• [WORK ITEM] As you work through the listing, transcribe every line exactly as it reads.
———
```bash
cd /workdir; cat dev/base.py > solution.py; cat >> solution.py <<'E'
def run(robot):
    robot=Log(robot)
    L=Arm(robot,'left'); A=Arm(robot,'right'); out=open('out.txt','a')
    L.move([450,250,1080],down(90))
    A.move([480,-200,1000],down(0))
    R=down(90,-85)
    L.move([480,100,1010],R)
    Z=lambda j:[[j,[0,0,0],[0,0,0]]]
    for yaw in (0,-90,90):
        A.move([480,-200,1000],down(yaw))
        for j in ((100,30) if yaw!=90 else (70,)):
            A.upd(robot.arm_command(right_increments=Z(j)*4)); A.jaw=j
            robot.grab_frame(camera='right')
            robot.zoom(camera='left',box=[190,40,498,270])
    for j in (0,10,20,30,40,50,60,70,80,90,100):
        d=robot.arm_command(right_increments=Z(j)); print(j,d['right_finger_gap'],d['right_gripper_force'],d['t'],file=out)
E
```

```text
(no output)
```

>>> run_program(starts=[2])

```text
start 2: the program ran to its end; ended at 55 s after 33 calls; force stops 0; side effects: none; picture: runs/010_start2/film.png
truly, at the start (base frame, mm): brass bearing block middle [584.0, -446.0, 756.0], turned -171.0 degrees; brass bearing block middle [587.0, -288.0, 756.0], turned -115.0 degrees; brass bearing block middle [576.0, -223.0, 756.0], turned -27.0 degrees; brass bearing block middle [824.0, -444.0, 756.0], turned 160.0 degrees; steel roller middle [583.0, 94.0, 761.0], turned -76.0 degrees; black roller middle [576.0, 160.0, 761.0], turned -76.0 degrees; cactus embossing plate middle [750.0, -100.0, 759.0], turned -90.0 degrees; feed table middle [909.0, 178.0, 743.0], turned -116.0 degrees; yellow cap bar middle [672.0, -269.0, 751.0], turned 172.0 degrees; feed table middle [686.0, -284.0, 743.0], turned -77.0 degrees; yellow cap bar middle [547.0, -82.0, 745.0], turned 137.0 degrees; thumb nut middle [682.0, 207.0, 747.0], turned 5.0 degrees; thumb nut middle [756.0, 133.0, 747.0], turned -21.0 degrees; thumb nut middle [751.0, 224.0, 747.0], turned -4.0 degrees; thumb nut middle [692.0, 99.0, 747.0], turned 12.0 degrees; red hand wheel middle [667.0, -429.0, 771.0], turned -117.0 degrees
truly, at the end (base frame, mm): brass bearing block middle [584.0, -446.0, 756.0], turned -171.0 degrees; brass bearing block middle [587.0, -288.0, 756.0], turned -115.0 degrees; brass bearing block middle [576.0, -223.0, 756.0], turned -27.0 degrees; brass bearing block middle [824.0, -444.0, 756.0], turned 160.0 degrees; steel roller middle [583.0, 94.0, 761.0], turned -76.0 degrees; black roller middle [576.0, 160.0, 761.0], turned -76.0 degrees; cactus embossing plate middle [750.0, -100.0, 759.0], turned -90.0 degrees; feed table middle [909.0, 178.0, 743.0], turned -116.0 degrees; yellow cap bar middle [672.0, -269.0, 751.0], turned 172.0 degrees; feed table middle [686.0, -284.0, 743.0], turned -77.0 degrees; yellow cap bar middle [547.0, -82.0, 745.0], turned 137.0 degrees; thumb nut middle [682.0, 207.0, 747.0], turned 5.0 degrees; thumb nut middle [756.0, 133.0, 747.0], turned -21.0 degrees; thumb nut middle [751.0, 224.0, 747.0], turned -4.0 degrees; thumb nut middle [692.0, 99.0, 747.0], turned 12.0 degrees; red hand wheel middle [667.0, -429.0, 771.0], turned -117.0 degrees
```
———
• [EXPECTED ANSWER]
```bash
cd /workdir; cat dev/base.py > solution.py; cat >> solution.py <<'E'
def run(robot):
    robot=Log(robot)
    L=Arm(robot,'left'); A=Arm(robot,'right'); out=open('out.txt','a')
    L.move([450,250,1080],down(90))
    A.move([480,-200,1000],down(0))
    R=down(90,-85)
    L.move([480,100,1010],R)
    Z=lambda j:[[j,[0,0,0],[0,0,0]]]
    for yaw in (0,-90,90):
        A.move([480,-200,1000],down(yaw))
        for j in ((100,30) if yaw!=90 else (70,)):
            A.upd(robot.arm_command(right_increments=Z(j)*4)); A.jaw=j
            robot.grab_frame(camera='right')
            robot.zoom(camera='left',box=[190,40,498,270])
    for j in (0,10,20,30,40,50,60,70,80,90,100):
        d=robot.arm_command(right_increments=Z(j)); print(j,d['right_finger_gap'],d['right_gripper_force'],d['t'],file=out)
E
```

```text
(no output)
```

>>> run_program(starts=[2])

```text
start 2: the program ran to its end; ended at 55 s after 33 calls; force stops 0; side effects: none; picture: runs/010_start2/film.png
truly, at the start (base frame, mm): brass bearing block middle [584.0, -446.0, 756.0], turned -171.0 degrees; brass bearing block middle [587.0, -288.0, 756.0], turned -115.0 degrees; brass bearing block middle [576.0, -223.0, 756.0], turned -27.0 degrees; brass bearing block middle [824.0, -444.0, 756.0], turned 160.0 degrees; steel roller middle [583.0, 94.0, 761.0], turned -76.0 degrees; black roller middle [576.0, 160.0, 761.0], turned -76.0 degrees; cactus embossing plate middle [750.0, -100.0, 759.0], turned -90.0 degrees; feed table middle [909.0, 178.0, 743.0], turned -116.0 degrees; yellow cap bar middle [672.0, -269.0, 751.0], turned 172.0 degrees; feed table middle [686.0, -284.0, 743.0], turned -77.0 degrees; yellow cap bar middle [547.0, -82.0, 745.0], turned 137.0 degrees; thumb nut middle [682.0, 207.0, 747.0], turned 5.0 degrees; thumb nut middle [756.0, 133.0, 747.0], turned -21.0 degrees; thumb nut middle [751.0, 224.0, 747.0], turned -4.0 degrees; thumb nut middle [692.0, 99.0, 747.0], turned 12.0 degrees; red hand wheel middle [667.0, -429.0, 771.0], turned -117.0 degrees
truly, at the end (base frame, mm): brass bearing block middle [584.0, -446.0, 756.0], turned -171.0 degrees; brass bearing block middle [587.0, -288.0, 756.0], turned -115.0 degrees; brass bearing block middle [576.0, -223.0, 756.0], turned -27.0 degrees; brass bearing block middle [824.0, -444.0, 756.0], turned 160.0 degrees; steel roller middle [583.0, 94.0, 761.0], turned -76.0 degrees; black roller middle [576.0, 160.0, 761.0], turned -76.0 degrees; cactus embossing plate middle [750.0, -100.0, 759.0], turned -90.0 degrees; feed table middle [909.0, 178.0, 743.0], turned -116.0 degrees; yellow cap bar middle [672.0, -269.0, 751.0], turned 172.0 degrees; feed table middle [686.0, -284.0, 743.0], turned -77.0 degrees; yellow cap bar middle [547.0, -82.0, 745.0], turned 137.0 degrees; thumb nut middle [682.0, 207.0, 747.0], turned 5.0 degrees; thumb nut middle [756.0, 133.0, 747.0], turned -21.0 degrees; thumb nut middle [751.0, 224.0, 747.0], turned -4.0 degrees; thumb nut middle [692.0, 99.0, 747.0], turned 12.0 degrees; red hand wheel middle [667.0, -429.0, 771.0], turned -117.0 degrees
```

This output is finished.